Sunnybrook and Women’s College Health Sciences Centre is hoping to extend the electronic health information in its internal systems to a portal that will be accessed by chronic care patients.
The Toronto-based facility has launched a pilot project, which will probably run through the summer, where select patients are given a password to enter a portal where they can schedule appointments, refill medications, view test results and share information with other providers and caregivers. The portal technology was developed internally by a team of five Web developers at Sunnybrook and Women’s Health and is based on Coldfusion, among other products.
According to Sunnybrook and Women’s Health vice-president of eHealth Sam Marafioti, the plan is to roll out access to the portal through the hospital’s seven clinical priority programs, including cancer and osteoporosis. Clinicians in each program will be offered the portal as a toolset to work with their patients after they have been discharged.
“We’ve just begun to start marketing this internally,” he said.

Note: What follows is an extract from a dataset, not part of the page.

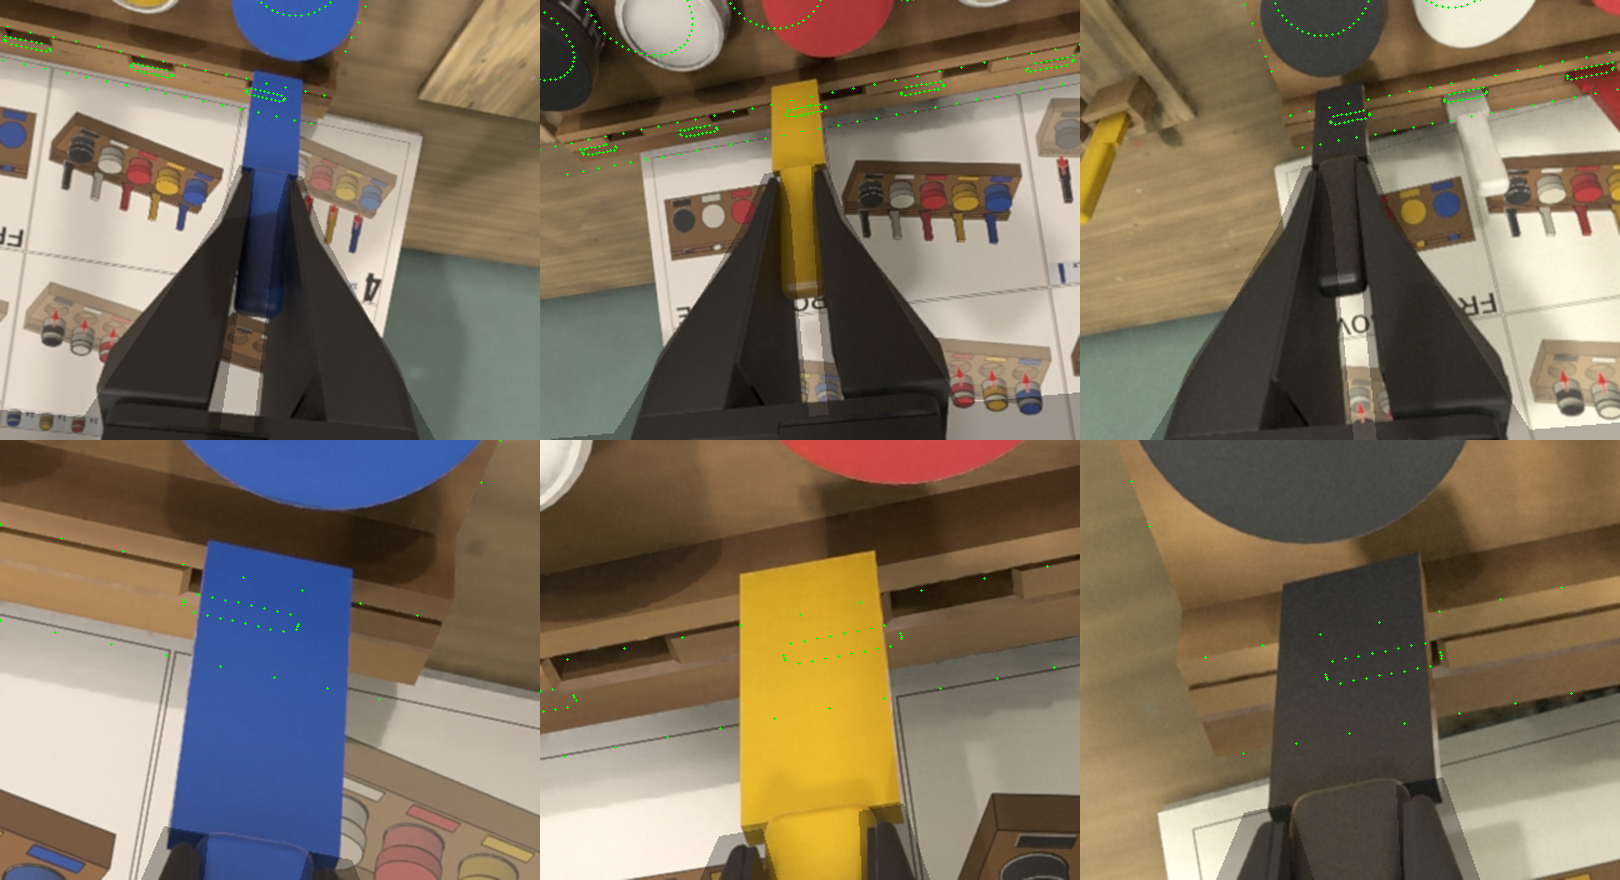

Marafioti said the portal project became possible once he was certain his team could export patient records from internal hospital systems and make them immediately available to clinicians as well as the patients themselves. The tool will allow patients to take a particularly granular view of their data, he added – a woman could sort through a range of lab results and monitor only those concerning her sodium levels, for example.
“This is something she could have done before internally, but not on her own,” Marafioti said. “It’s immediately accessible – there’s not much training involved.”
Sunnybrook and Women’s Health has designed the portal to provide a complete spectrum of family practice information, including medication, physiotherapy and other services such as applications for home care.
“This empowers the patient to take her health-care team and say she wants access to everything, and the form in which she wants it presented,” he said.
Sunnybrook and Women’s Health is using products from companies such as Verisign to ensure the security of the portal, and said the pilot is in part intended to ensure it complies with Ontario’s Personal Health Information and Privacy Act (PHIPA).
“This is what we want to tease out – are we rock-solid on security and confidentiality issues?” he said. “What we want to learn from this is the acceptance – is this truly enabling workflow? Internally, we want to learn what will it take for us to keep it at the level of niche and custom clinical requirements. Is that going to be easy to do over time?”
Bonnie Freedman, who practices health and privacy law at Toronto-based Goodman Carr, said PHIPA mandates a series of obligations for providers of electronic health record systems to meet, rather than specific safeguards against information.
“When you’ve got a very dynamic area, you don’t want to put it into a statute or a regulation that’s going to be hard to amend. And you can’t be amending it every six months,” she said, adding that the concerns around protecting patient information has sparked more communication between application vendors and health-care providers.
“I’m not sure the paper-records were all that safeguarded, frankly. The problem is if something goes on with an electronic record, the impact can be far greater.”
Sunnybrook and Women’s Health has at least one patient, a former vice-chair of its board, using the portal, but she was unavailable for comment at press time.